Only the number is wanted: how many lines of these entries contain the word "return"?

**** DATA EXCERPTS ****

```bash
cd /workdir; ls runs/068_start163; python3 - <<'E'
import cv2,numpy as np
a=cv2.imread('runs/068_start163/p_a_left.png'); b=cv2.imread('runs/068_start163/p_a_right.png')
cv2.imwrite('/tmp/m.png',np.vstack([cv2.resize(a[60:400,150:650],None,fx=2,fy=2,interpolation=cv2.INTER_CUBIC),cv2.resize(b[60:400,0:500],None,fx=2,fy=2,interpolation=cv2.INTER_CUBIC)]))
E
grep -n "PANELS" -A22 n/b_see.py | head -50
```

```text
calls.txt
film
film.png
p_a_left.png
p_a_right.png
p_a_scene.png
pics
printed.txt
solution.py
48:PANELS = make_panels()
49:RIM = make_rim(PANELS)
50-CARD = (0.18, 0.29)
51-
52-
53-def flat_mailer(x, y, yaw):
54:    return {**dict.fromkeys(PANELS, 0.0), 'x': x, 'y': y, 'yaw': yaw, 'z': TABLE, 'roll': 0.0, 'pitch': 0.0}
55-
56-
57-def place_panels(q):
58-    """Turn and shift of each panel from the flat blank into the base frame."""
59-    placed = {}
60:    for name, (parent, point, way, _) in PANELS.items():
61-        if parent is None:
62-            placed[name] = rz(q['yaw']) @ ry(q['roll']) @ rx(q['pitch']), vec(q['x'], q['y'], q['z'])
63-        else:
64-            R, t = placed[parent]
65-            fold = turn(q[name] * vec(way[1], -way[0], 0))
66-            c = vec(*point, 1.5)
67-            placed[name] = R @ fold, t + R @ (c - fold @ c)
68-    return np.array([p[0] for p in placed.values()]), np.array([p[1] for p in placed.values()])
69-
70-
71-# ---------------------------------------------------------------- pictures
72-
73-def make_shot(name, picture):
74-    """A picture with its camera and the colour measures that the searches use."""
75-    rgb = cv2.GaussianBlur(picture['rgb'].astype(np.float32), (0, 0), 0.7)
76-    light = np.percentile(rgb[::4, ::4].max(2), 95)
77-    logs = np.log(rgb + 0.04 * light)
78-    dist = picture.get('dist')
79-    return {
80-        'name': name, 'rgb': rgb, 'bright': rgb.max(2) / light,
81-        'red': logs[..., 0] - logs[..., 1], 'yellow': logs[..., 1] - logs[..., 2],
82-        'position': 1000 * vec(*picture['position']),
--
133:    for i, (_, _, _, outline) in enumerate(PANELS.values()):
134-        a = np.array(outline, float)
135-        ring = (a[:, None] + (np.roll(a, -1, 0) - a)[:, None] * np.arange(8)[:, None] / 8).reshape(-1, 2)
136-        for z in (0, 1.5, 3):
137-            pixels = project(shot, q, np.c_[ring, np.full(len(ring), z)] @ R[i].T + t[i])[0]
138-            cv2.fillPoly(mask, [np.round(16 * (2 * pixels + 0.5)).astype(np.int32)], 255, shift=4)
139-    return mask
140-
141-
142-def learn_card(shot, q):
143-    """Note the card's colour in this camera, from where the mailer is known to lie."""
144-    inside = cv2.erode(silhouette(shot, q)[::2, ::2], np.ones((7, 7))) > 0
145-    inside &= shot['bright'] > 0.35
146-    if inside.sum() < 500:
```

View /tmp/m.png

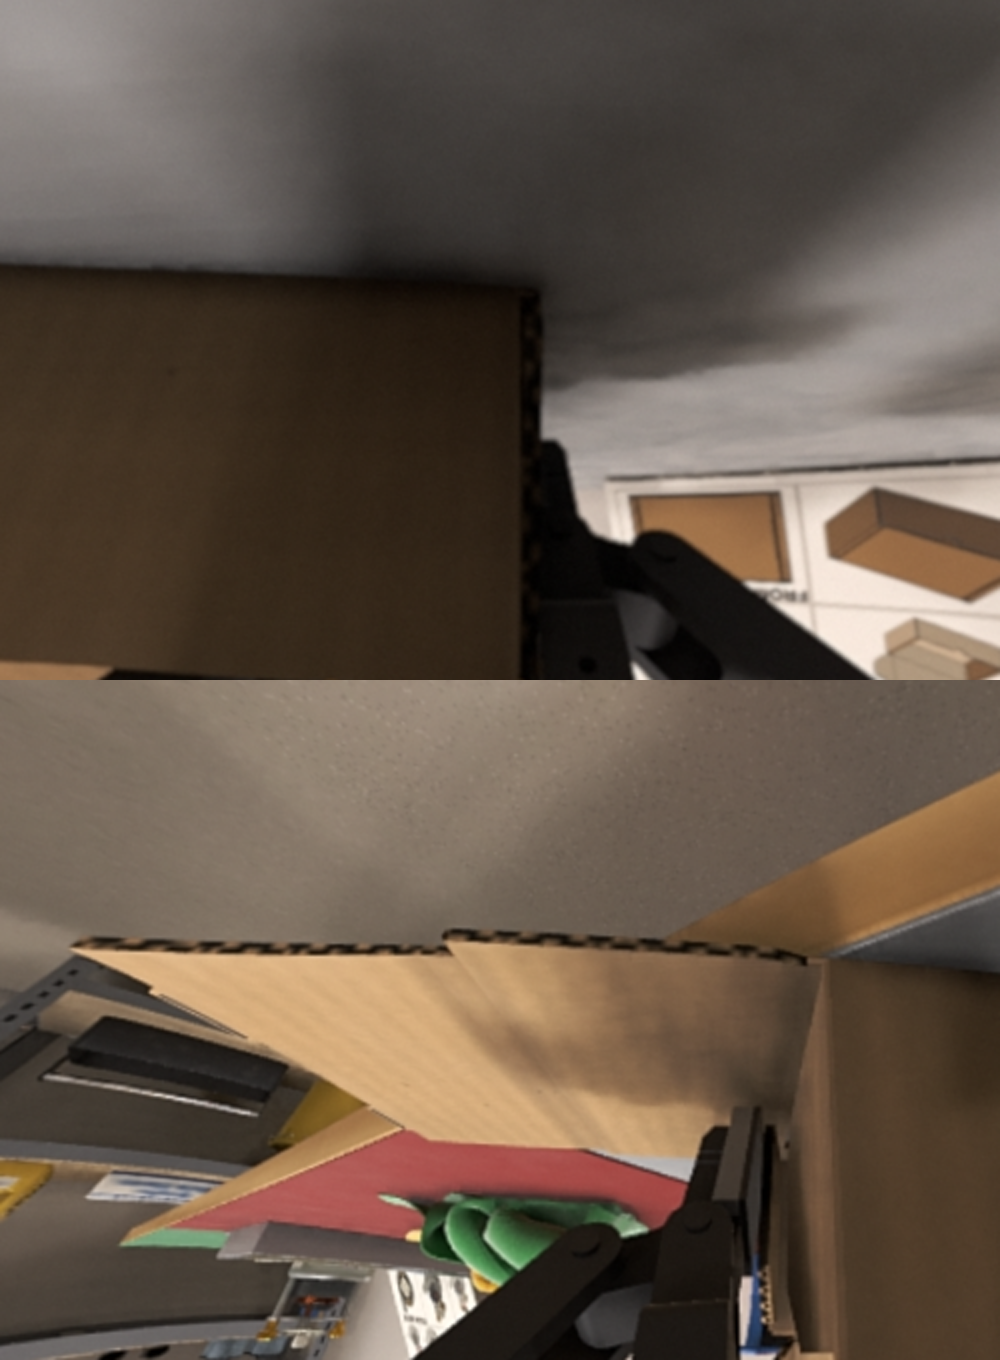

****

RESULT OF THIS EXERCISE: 4